Organizational Model -
Top managers have to inform team members how they relate to that organization; also, other members of the organization have to be told just where this team fits in, what's expected of it, and how it will benefit the total organization.
Top management has to communicate not only with the team but about the team. It alone can get others excited about the team's challenge and see how they can benefit from the team's attaining its goals. When top management deals directly with members of a team it may raise anxiety among line managers and departments that are affected by the team's work. It has to get the hierarchy to accept the importance of the team's role and to understand why a team is called for rather than using the existing structure.
Operations -
No effective team can exist in isolation. Top management must help the team members know its suppliers and customers so it can establish the proper linkages to achieve its purpose. F. H. Jackson, vice president, La-Z-Boy Chair Co., Monroe, Mich., reports: "I've learned forming a team is hard enough without team members having to figure out where the hand-offs come from or go to."
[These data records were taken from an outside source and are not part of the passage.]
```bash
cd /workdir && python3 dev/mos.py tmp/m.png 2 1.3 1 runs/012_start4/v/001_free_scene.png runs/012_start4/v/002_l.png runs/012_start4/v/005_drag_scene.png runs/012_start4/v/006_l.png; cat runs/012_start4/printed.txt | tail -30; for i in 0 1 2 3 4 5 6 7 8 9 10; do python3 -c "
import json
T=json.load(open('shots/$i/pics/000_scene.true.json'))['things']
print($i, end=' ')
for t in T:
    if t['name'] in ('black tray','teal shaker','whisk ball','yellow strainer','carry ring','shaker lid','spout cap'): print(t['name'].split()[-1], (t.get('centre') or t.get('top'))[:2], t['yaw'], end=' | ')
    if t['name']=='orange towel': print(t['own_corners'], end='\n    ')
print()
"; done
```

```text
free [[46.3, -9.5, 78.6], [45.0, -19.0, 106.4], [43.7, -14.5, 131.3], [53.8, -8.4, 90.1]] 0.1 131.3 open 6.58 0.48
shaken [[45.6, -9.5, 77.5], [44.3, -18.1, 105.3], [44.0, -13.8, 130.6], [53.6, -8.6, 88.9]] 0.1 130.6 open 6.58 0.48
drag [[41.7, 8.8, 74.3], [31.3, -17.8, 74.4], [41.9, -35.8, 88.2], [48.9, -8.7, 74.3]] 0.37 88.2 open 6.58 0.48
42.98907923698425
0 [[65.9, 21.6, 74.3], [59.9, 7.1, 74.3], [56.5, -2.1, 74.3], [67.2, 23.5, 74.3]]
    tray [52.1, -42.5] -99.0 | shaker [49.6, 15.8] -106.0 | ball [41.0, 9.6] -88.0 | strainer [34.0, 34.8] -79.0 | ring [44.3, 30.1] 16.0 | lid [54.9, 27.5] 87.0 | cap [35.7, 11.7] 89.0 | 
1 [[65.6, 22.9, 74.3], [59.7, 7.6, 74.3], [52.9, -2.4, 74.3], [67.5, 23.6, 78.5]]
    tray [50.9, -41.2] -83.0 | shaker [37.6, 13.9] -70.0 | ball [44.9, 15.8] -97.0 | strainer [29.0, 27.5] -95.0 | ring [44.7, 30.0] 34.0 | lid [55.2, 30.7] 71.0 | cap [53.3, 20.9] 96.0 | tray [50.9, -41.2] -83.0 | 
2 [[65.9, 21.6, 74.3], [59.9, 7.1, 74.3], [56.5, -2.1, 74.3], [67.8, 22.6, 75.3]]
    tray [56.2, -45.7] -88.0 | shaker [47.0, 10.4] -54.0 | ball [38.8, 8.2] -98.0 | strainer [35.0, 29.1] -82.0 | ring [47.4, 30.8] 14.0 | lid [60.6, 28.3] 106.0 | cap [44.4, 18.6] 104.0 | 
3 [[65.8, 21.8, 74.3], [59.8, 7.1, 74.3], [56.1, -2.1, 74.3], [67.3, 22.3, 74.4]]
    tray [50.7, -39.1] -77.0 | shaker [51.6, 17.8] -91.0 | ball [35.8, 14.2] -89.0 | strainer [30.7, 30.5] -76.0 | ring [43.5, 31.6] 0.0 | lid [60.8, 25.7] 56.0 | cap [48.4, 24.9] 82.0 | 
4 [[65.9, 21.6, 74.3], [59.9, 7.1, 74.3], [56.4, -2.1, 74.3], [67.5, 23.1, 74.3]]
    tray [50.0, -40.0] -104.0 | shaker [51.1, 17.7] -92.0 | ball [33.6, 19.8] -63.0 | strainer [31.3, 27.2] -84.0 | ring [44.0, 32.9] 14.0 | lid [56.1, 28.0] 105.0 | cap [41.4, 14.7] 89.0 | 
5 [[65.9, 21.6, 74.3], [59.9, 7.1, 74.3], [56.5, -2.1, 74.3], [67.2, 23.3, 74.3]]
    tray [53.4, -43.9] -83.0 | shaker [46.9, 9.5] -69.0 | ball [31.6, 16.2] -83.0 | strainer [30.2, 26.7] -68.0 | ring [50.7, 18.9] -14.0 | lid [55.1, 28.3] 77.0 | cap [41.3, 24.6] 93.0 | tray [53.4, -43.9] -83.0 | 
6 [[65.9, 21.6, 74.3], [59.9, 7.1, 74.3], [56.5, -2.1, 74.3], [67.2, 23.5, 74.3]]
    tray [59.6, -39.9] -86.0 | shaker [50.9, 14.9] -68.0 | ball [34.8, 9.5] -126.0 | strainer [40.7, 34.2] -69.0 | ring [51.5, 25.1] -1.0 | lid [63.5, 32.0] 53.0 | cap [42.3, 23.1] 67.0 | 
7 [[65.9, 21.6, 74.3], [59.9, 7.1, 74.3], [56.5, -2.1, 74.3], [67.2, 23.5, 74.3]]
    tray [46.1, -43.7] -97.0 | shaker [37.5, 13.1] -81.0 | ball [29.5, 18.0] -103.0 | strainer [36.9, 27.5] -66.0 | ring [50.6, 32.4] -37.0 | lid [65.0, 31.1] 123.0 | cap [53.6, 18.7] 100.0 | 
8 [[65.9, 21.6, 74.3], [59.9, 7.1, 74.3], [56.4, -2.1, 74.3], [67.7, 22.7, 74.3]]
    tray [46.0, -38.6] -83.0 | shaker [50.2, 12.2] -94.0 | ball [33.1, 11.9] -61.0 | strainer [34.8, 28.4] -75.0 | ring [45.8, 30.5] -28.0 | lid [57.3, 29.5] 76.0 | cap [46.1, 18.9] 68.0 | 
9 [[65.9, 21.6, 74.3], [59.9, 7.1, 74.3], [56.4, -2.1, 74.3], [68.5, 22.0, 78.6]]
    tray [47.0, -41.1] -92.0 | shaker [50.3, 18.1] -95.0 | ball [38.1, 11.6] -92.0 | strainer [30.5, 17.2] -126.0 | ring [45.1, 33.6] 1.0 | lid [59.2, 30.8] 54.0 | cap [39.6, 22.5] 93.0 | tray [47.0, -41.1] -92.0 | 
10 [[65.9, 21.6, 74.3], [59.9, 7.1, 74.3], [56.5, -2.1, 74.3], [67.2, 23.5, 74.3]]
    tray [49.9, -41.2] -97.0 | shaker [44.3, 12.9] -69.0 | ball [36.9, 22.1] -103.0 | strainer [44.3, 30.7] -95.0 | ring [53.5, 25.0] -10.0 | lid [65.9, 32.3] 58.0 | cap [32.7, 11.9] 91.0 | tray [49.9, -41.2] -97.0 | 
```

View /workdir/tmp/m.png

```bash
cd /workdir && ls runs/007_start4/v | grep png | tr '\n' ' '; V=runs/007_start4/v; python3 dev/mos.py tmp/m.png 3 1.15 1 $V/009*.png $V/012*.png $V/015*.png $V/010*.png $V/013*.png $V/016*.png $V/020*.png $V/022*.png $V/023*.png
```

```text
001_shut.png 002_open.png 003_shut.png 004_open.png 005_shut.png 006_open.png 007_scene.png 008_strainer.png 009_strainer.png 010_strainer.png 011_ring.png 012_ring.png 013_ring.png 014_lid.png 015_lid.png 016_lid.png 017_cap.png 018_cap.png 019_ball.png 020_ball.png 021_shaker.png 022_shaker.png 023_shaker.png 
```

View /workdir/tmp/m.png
Top management has to give the team enough direction that it can understand its own purpose: what the team exists for, why the people were called together. This supplies a role beyond the individual's job description and a chance to contribute in a unique way. Therefore, a team chartered by top management has its own identity as well as ownership over a "piece of the business."
Successful teams are top-management-directed and purposeful, with performance goals rooted in the organization's strategies and priorities. Teams need to understand the corporate purpose and see how their effort relates to it.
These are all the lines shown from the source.